October 15, 2016 at 7:30 am

Britain said yesterday that it plans to put forward a draft United Nations Security Council resolution calling for an immediate truce in Yemen and a resumption of peace talks.

The 15-member body this week failed to agree on a statement condemning an 8 October airstrike that killed some 140 people. Russia dismissed the statement as too vague and diplomats said Moscow refused to engage any further on it.

“Sadly the Yemen statement is dead,” Britain’s UN Ambassador Matthew Rycroft told reporters.
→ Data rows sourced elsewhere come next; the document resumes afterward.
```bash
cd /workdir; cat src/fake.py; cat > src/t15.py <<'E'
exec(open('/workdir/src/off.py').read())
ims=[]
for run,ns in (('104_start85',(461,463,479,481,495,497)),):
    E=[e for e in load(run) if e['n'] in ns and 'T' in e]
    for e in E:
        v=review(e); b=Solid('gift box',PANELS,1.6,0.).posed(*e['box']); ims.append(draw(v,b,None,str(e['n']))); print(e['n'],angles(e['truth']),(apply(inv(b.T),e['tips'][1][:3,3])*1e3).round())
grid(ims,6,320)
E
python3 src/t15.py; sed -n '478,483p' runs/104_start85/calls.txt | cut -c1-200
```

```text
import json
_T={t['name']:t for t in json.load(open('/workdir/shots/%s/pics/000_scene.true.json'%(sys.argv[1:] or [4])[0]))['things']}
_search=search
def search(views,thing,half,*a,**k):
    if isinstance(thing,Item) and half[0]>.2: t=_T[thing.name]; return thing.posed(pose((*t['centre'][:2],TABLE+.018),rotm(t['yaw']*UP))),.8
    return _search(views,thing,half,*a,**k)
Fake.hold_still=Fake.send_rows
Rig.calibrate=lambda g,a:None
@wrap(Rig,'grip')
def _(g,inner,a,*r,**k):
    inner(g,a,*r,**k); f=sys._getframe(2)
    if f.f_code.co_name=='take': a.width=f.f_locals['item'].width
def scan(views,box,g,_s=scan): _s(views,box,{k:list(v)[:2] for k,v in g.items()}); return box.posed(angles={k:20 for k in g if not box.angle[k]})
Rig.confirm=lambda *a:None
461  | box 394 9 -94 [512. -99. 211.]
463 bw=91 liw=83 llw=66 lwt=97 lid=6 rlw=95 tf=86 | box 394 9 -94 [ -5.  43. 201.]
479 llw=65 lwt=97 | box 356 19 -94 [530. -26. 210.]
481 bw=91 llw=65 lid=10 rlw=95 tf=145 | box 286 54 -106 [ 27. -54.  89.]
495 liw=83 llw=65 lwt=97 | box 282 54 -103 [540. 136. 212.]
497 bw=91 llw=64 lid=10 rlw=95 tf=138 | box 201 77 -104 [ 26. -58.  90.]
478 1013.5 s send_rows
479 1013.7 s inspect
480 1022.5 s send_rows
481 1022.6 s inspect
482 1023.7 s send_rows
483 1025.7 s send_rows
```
Council statements must be agreed by consensus.

“We have decided instead to put forward a draft Security Council resolution on Yemen calling for an immediate cessation of hostilities and a resumption of the political process,” he said. “We will be circulating that to council colleagues in the coming days.

A Saudi-led Arab coalition has been fighting Iran-allied Houthi rebels in Yemen since March 2015 to try to restore the internationally backed President Abd Rabbuh Mansur Hadi to power after rebels took over the capital Sanaa, made gains in other provinces and forced Hadi’s government to flee into exile.

Iran’s regional rival Saudi Arabia accuses Tehran of providing support to the Houthis, a charge the Islamic Republic denies.

Fighting in Yemen has intensified since UN-led peace talks in Kuwait ended in August without an agreement. The fighting has been concentrated around Sana’a.

Tensions rose further after Saturday’s airstrike, widely blamed on Saudi warplanes, which ripped through a wake attended by some of Yemen’s top political and security officials, killing 140 people.

The US military launched cruise missiles on Thursday against three coastal radar sites in areas of Yemen controlled by Iran-aligned Houthi forces, after failed missile attacks this week on a US Navy destroyer, US officials said.